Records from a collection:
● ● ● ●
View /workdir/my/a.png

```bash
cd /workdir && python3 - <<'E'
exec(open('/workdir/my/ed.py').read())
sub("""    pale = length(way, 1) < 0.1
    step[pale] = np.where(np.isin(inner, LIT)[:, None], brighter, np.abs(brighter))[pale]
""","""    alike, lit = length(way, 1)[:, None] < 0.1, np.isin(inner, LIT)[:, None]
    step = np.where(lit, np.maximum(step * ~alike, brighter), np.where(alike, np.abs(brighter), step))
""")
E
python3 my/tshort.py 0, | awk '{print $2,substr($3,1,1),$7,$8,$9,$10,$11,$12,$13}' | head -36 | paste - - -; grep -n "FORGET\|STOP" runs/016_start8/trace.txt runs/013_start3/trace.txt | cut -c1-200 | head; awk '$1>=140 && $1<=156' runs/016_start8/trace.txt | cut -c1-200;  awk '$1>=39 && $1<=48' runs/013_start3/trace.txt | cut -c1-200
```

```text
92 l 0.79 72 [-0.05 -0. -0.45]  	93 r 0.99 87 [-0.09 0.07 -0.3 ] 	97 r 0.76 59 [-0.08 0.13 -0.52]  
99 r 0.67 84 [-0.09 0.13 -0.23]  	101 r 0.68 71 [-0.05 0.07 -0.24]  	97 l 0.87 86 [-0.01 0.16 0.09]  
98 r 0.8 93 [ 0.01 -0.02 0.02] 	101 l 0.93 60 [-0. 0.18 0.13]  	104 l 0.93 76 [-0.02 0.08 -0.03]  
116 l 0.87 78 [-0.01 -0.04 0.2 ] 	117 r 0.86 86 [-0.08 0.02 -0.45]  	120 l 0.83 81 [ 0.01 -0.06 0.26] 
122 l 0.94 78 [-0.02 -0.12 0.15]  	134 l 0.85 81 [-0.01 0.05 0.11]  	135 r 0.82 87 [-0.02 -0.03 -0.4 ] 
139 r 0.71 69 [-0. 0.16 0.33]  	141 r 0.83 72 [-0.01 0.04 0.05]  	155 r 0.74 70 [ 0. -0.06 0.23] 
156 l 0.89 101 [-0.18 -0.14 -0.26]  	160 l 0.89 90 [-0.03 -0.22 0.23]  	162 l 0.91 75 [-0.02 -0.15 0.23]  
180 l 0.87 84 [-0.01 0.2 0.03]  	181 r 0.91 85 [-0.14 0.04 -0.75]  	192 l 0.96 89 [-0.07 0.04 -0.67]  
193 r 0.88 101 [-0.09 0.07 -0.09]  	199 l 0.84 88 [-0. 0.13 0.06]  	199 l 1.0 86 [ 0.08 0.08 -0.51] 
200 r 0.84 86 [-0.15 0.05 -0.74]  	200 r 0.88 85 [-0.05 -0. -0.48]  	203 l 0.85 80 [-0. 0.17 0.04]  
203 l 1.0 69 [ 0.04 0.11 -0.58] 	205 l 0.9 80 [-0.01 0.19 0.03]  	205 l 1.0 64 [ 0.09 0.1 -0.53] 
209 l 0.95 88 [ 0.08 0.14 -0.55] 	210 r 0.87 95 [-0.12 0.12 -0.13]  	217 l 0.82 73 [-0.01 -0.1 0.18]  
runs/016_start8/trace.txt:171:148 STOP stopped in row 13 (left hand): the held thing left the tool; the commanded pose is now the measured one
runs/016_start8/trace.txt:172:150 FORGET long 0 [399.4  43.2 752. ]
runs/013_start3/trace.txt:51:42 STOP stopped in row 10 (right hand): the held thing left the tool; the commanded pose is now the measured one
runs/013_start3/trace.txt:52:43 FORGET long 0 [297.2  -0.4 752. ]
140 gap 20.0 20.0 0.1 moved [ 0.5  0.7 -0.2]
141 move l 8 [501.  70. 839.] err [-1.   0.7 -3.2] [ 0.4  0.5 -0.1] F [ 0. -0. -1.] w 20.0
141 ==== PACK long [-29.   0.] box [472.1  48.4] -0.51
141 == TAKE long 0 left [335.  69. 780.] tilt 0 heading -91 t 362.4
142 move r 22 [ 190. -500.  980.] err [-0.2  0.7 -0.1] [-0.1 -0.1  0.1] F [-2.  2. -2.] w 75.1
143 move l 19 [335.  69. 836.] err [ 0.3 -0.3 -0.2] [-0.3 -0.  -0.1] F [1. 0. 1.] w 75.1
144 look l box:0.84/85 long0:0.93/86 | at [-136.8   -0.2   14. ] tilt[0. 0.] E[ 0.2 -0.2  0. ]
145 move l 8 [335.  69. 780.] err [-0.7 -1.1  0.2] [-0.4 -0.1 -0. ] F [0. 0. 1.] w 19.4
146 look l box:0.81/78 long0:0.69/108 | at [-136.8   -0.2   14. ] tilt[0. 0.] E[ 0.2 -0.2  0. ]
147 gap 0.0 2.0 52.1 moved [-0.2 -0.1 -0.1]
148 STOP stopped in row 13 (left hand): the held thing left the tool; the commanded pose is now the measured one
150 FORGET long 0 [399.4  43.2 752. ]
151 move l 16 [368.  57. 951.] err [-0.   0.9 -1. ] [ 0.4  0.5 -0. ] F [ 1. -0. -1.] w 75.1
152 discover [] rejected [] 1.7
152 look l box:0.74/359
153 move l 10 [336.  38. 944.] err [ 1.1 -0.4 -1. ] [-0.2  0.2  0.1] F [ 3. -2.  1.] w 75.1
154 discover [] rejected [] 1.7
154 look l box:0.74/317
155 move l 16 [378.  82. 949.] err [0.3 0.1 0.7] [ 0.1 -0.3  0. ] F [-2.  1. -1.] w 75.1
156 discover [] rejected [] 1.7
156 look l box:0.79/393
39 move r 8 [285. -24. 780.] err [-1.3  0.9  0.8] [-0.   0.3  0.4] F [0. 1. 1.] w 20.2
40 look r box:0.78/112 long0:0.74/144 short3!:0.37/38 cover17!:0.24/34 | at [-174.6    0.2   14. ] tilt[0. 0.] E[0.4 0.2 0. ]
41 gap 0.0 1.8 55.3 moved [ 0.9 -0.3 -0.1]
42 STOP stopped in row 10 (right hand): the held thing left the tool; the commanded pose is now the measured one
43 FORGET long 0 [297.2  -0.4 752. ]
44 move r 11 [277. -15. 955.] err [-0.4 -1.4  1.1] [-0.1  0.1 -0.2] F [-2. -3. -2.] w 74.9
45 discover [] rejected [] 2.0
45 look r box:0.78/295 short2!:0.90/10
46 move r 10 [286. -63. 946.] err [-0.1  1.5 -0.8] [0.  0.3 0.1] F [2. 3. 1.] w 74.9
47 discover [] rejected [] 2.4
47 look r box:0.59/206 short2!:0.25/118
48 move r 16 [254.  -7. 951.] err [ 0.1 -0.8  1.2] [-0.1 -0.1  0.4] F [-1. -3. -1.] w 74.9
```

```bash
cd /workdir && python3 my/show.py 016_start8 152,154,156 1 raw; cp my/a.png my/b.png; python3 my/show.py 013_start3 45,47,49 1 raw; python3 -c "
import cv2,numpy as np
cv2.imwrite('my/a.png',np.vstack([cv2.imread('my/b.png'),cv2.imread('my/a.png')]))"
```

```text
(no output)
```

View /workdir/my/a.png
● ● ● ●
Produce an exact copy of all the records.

View /workdir/my/a.png

```bash
cd /workdir && python3 - <<'E'
exec(open('/workdir/my/ed.py').read())
sub("""    pale = length(way, 1) < 0.1
    step[pale] = np.where(np.isin(inner, LIT)[:, None], brighter, np.abs(brighter))[pale]
""","""    alike, lit = length(way, 1)[:, None] < 0.1, np.isin(inner, LIT)[:, None]
    step = np.where(lit, np.maximum(step * ~alike, brighter), np.where(alike, np.abs(brighter), step))
""")
E
python3 my/tshort.py 0, | awk '{print $2,substr($3,1,1),$7,$8,$9,$10,$11,$12,$13}' | head -36 | paste - - -; grep -n "FORGET\|STOP" runs/016_start8/trace.txt runs/013_start3/trace.txt | cut -c1-200 | head; awk '$1>=140 && $1<=156' runs/016_start8/trace.txt | cut -c1-200;  awk '$1>=39 && $1<=48' runs/013_start3/trace.txt | cut -c1-200
```

```text
92 l 0.79 72 [-0.05 -0. -0.45]  	93 r 0.99 87 [-0.09 0.07 -0.3 ] 	97 r 0.76 59 [-0.08 0.13 -0.52]  
99 r 0.67 84 [-0.09 0.13 -0.23]  	101 r 0.68 71 [-0.05 0.07 -0.24]  	97 l 0.87 86 [-0.01 0.16 0.09]  
98 r 0.8 93 [ 0.01 -0.02 0.02] 	101 l 0.93 60 [-0. 0.18 0.13]  	104 l 0.93 76 [-0.02 0.08 -0.03]  
116 l 0.87 78 [-0.01 -0.04 0.2 ] 	117 r 0.86 86 [-0.08 0.02 -0.45]  	120 l 0.83 81 [ 0.01 -0.06 0.26] 
122 l 0.94 78 [-0.02 -0.12 0.15]  	134 l 0.85 81 [-0.01 0.05 0.11]  	135 r 0.82 87 [-0.02 -0.03 -0.4 ] 
139 r 0.71 69 [-0. 0.16 0.33]  	141 r 0.83 72 [-0.01 0.04 0.05]  	155 r 0.74 70 [ 0. -0.06 0.23] 
156 l 0.89 101 [-0.18 -0.14 -0.26]  	160 l 0.89 90 [-0.03 -0.22 0.23]  	162 l 0.91 75 [-0.02 -0.15 0.23]  
180 l 0.87 84 [-0.01 0.2 0.03]  	181 r 0.91 85 [-0.14 0.04 -0.75]  	192 l 0.96 89 [-0.07 0.04 -0.67]  
193 r 0.88 101 [-0.09 0.07 -0.09]  	199 l 0.84 88 [-0. 0.13 0.06]  	199 l 1.0 86 [ 0.08 0.08 -0.51] 
200 r 0.84 86 [-0.15 0.05 -0.74]  	200 r 0.88 85 [-0.05 -0. -0.48]  	203 l 0.85 80 [-0. 0.17 0.04]  
203 l 1.0 69 [ 0.04 0.11 -0.58] 	205 l 0.9 80 [-0.01 0.19 0.03]  	205 l 1.0 64 [ 0.09 0.1 -0.53] 
209 l 0.95 88 [ 0.08 0.14 -0.55] 	210 r 0.87 95 [-0.12 0.12 -0.13]  	217 l 0.82 73 [-0.01 -0.1 0.18]  
runs/016_start8/trace.txt:171:148 STOP stopped in row 13 (left hand): the held thing left the tool; the commanded pose is now the measured one
runs/016_start8/trace.txt:172:150 FORGET long 0 [399.4  43.2 752. ]
runs/013_start3/trace.txt:51:42 STOP stopped in row 10 (right hand): the held thing left the tool; the commanded pose is now the measured one
runs/013_start3/trace.txt:52:43 FORGET long 0 [297.2  -0.4 752. ]
140 gap 20.0 20.0 0.1 moved [ 0.5  0.7 -0.2]
141 move l 8 [501.  70. 839.] err [-1.   0.7 -3.2] [ 0.4  0.5 -0.1] F [ 0. -0. -1.] w 20.0
141 ==== PACK long [-29.   0.] box [472.1  48.4] -0.51
141 == TAKE long 0 left [335.  69. 780.] tilt 0 heading -91 t 362.4
142 move r 22 [ 190. -500.  980.] err [-0.2  0.7 -0.1] [-0.1 -0.1  0.1] F [-2.  2. -2.] w 75.1
143 move l 19 [335.  69. 836.] err [ 0.3 -0.3 -0.2] [-0.3 -0.  -0.1] F [1. 0. 1.] w 75.1
144 look l box:0.84/85 long0:0.93/86 | at [-136.8   -0.2   14. ] tilt[0. 0.] E[ 0.2 -0.2  0. ]
145 move l 8 [335.  69. 780.] err [-0.7 -1.1  0.2] [-0.4 -0.1 -0. ] F [0. 0. 1.] w 19.4
146 look l box:0.81/78 long0:0.69/108 | at [-136.8   -0.2   14. ] tilt[0. 0.] E[ 0.2 -0.2  0. ]
147 gap 0.0 2.0 52.1 moved [-0.2 -0.1 -0.1]
148 STOP stopped in row 13 (left hand): the held thing left the tool; the commanded pose is now the measured one
150 FORGET long 0 [399.4  43.2 752. ]
151 move l 16 [368.  57. 951.] err [-0.   0.9 -1. ] [ 0.4  0.5 -0. ] F [ 1. -0. -1.] w 75.1
152 discover [] rejected [] 1.7
152 look l box:0.74/359
153 move l 10 [336.  38. 944.] err [ 1.1 -0.4 -1. ] [-0.2  0.2  0.1] F [ 3. -2.  1.] w 75.1
154 discover [] rejected [] 1.7
154 look l box:0.74/317
155 move l 16 [378.  82. 949.] err [0.3 0.1 0.7] [ 0.1 -0.3  0. ] F [-2.  1. -1.] w 75.1
156 discover [] rejected [] 1.7
156 look l box:0.79/393
39 move r 8 [285. -24. 780.] err [-1.3  0.9  0.8] [-0.   0.3  0.4] F [0. 1. 1.] w 20.2
40 look r box:0.78/112 long0:0.74/144 short3!:0.37/38 cover17!:0.24/34 | at [-174.6    0.2   14. ] tilt[0. 0.] E[0.4 0.2 0. ]
41 gap 0.0 1.8 55.3 moved [ 0.9 -0.3 -0.1]
42 STOP stopped in row 10 (right hand): the held thing left the tool; the commanded pose is now the measured one
43 FORGET long 0 [297.2  -0.4 752. ]
44 move r 11 [277. -15. 955.] err [-0.4 -1.4  1.1] [-0.1  0.1 -0.2] F [-2. -3. -2.] w 74.9
45 discover [] rejected [] 2.0
45 look r box:0.78/295 short2!:0.90/10
46 move r 10 [286. -63. 946.] err [-0.1  1.5 -0.8] [0.  0.3 0.1] F [2. 3. 1.] w 74.9
47 discover [] rejected [] 2.4
47 look r box:0.59/206 short2!:0.25/118
48 move r 16 [254.  -7. 951.] err [ 0.1 -0.8  1.2] [-0.1 -0.1  0.4] F [-1. -3. -1.] w 74.9
```

```bash
cd /workdir && python3 my/show.py 016_start8 152,154,156 1 raw; cp my/a.png my/b.png; python3 my/show.py 013_start3 45,47,49 1 raw; python3 -c "
import cv2,numpy as np
cv2.imwrite('my/a.png',np.vstack([cv2.imread('my/b.png'),cv2.imread('my/a.png')]))"
```

```text
(no output)
```

View /workdir/my/a.png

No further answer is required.